A set of yoga moves specially designed for pregnant moms

rest action

A set of yoga moves specially designed for pregnant moms0

This action coordinates your breathing Instructions: Sit in a chair, then take a deep breath, paying attention to breathing in and out. Be sure to sit up straight with your shoulders tilted back and your hands on your stomach.

Simple childbirth breathing exercises

A set of yoga moves specially designed for pregnant moms1

A set of yoga moves specially designed for pregnant moms2

This action allows you to breathe deeper while exercising.

Explanation: First stand with your feet apart at the width of your hips, inhale and lift your arms until the palms can merge above the top of your head. Keep your palms together, exhale and slowly put your hands down on your chest and make a joint motion.
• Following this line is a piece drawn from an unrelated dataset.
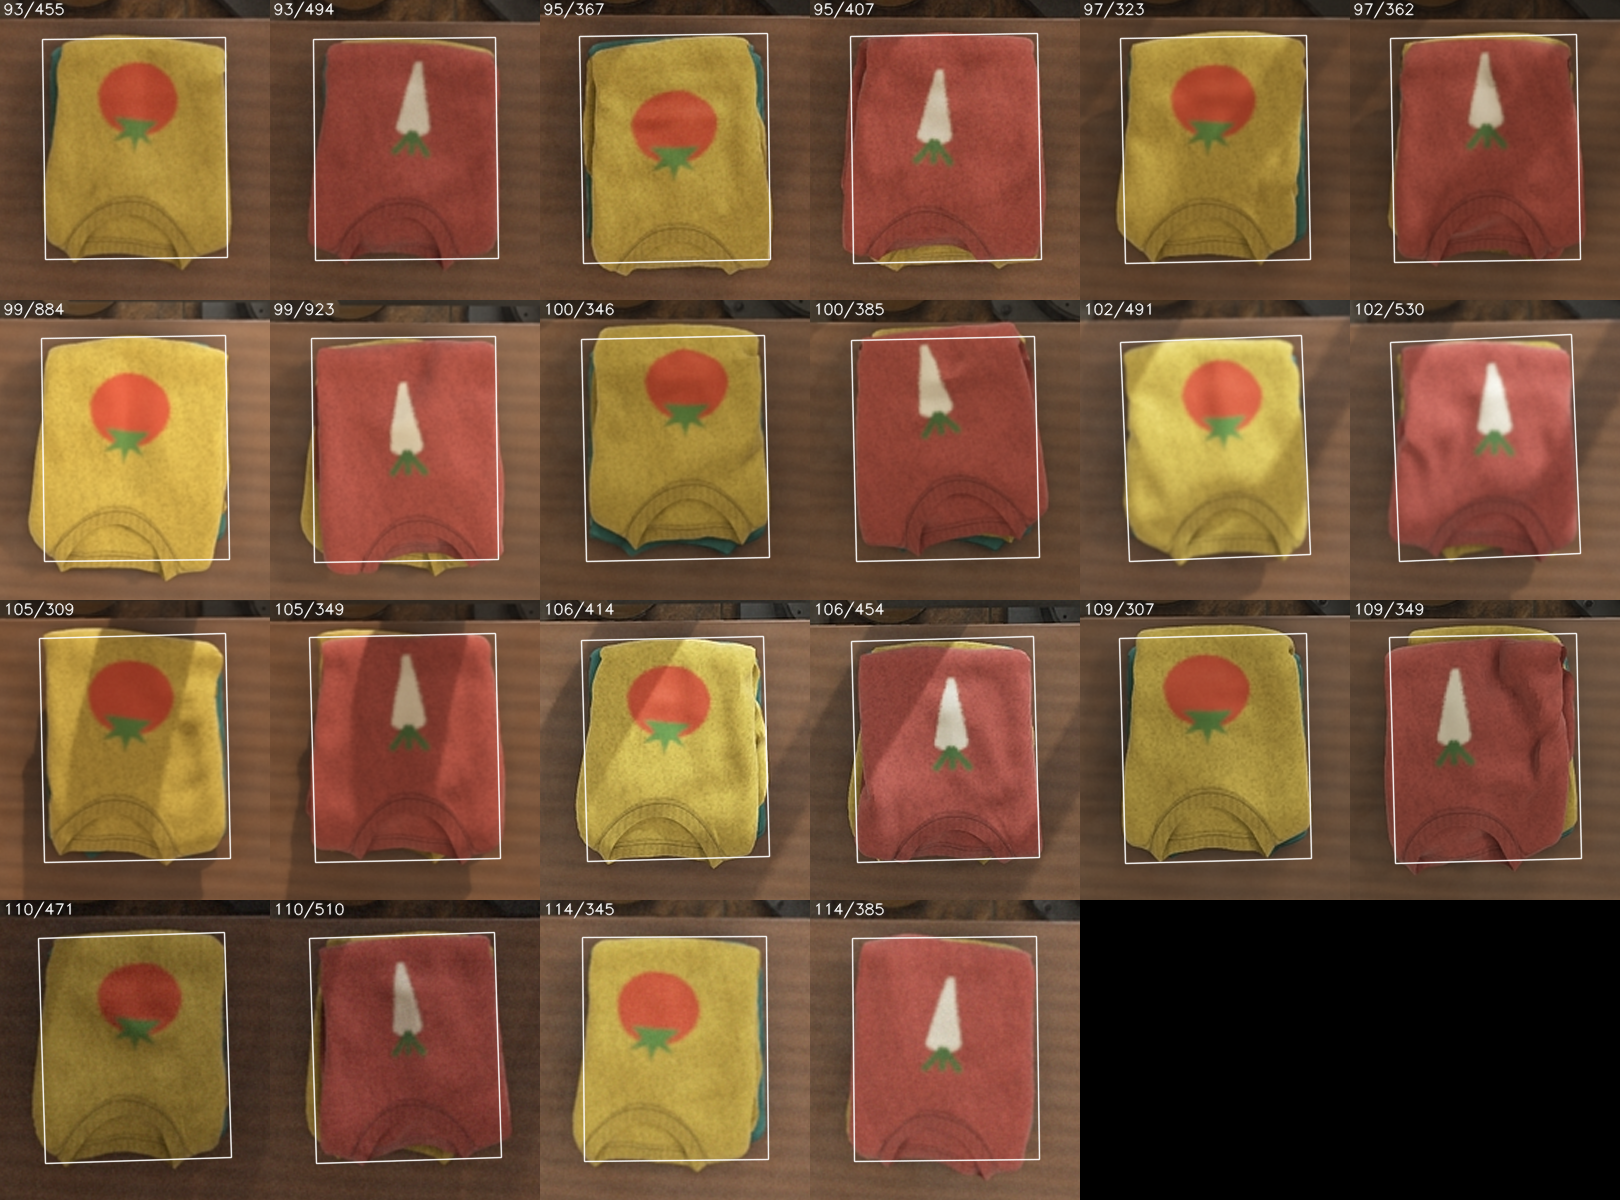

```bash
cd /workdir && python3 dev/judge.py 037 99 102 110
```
Repeat this action 8 times.

Improved pressing down on the

A set of yoga moves specially designed for pregnant moms3

will stretch your back and hamstring well.

Explanation: Spread your feet apart as wide as your hips, stretch your arms in front of your body, hold on the back of a solid chair, and then slowly bend your upper body, knowing that it is in line with your hips and parallel to the ground. Make sure your feet are tightly pressed to the ground and stretch your body as much as you can accept it.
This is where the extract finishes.